While ICE is a compelling verification approach, it does present some


physical challenges for implementation. Consequently, today’s
emulation tools have evolved to include software virtual models of
system hardware and semiconductor intellectual property (IP) that can
be easily configured to represent system hardware components for
hardware/software co-verification. These virtual models can generate
large amounts of transaction-level data to stimulate the SoC design
while the software is running on the emulated SoC design environment.
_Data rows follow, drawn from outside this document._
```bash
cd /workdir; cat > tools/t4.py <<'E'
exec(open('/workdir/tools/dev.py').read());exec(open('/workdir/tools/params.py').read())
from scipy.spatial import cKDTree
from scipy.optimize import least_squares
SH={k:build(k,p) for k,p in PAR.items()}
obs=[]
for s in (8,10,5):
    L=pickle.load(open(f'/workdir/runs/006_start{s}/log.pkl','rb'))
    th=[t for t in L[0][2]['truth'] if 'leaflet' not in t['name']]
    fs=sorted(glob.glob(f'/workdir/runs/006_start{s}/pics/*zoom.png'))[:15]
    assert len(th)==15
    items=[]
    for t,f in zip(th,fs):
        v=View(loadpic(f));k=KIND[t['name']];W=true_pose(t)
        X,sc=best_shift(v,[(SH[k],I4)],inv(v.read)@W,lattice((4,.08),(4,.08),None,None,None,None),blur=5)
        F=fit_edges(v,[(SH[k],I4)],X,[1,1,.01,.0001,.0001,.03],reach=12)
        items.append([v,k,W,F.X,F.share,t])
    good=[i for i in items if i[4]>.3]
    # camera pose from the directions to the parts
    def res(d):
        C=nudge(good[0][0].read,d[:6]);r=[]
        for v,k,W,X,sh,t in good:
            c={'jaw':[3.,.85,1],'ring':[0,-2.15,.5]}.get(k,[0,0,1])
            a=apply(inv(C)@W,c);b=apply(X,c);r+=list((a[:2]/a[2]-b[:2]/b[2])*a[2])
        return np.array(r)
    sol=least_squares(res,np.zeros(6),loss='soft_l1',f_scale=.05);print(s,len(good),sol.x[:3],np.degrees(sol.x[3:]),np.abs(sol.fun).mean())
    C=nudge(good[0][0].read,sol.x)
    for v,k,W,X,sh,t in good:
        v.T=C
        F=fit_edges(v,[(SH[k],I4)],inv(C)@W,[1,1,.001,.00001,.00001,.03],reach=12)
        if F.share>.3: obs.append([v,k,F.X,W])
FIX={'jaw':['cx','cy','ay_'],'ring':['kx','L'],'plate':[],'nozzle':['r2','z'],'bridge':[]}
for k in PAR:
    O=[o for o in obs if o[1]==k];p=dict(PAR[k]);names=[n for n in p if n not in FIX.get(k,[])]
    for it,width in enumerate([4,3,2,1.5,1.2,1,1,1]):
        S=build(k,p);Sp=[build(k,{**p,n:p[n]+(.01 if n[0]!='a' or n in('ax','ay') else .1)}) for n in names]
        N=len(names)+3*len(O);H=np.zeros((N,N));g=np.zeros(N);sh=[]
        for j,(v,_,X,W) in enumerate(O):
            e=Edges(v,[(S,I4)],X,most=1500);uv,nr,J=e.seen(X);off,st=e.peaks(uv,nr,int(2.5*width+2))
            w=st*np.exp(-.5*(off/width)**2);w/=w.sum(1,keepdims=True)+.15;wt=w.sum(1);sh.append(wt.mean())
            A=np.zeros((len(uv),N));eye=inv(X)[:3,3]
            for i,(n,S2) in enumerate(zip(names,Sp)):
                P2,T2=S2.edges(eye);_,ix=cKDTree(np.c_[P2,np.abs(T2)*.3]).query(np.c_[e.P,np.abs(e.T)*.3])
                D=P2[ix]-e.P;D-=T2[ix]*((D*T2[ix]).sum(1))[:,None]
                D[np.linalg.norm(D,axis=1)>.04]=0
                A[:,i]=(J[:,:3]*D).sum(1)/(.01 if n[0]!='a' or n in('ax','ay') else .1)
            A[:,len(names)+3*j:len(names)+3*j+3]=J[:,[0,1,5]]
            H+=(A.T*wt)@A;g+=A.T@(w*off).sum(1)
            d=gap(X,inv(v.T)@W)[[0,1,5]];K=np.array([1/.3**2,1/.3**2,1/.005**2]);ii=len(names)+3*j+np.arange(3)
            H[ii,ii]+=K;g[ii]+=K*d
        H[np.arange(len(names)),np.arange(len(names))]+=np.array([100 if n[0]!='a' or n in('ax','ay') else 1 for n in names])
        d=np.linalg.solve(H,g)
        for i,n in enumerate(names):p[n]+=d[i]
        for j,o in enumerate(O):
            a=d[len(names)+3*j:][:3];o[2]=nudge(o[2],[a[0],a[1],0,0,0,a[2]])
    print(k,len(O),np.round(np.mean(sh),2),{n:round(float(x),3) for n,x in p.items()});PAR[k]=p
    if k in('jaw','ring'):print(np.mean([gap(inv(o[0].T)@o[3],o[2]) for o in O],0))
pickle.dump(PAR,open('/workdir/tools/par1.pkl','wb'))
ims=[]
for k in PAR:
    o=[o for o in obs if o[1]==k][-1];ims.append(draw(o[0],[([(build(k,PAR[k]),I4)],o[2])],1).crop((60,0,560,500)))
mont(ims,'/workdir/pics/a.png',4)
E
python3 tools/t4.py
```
Extending Verification Performance with FPGA Prototyping

Similar to software simulation, hardware emulation has its performance


limitations too. Emulation supports the operation of the system& SoC at
frequencies in the low megahertz range. When emulation reaches its
limits of performance and system modeling, and TTM schedules call for
more comprehensive hardware/software verification early in the
development process, SoC developers turn to FPGA prototyping. The use
of FPGA prototyping for early hardware/software co-verification is
growing rapidly, driven by SoC designs for the Internet of Things (IoT),
Autonomous Driver Assistance Systems (ADAS), and healthcare – where
tighter interdependencies exist between power and performance, and
can only be verified with hardware/software co-verification.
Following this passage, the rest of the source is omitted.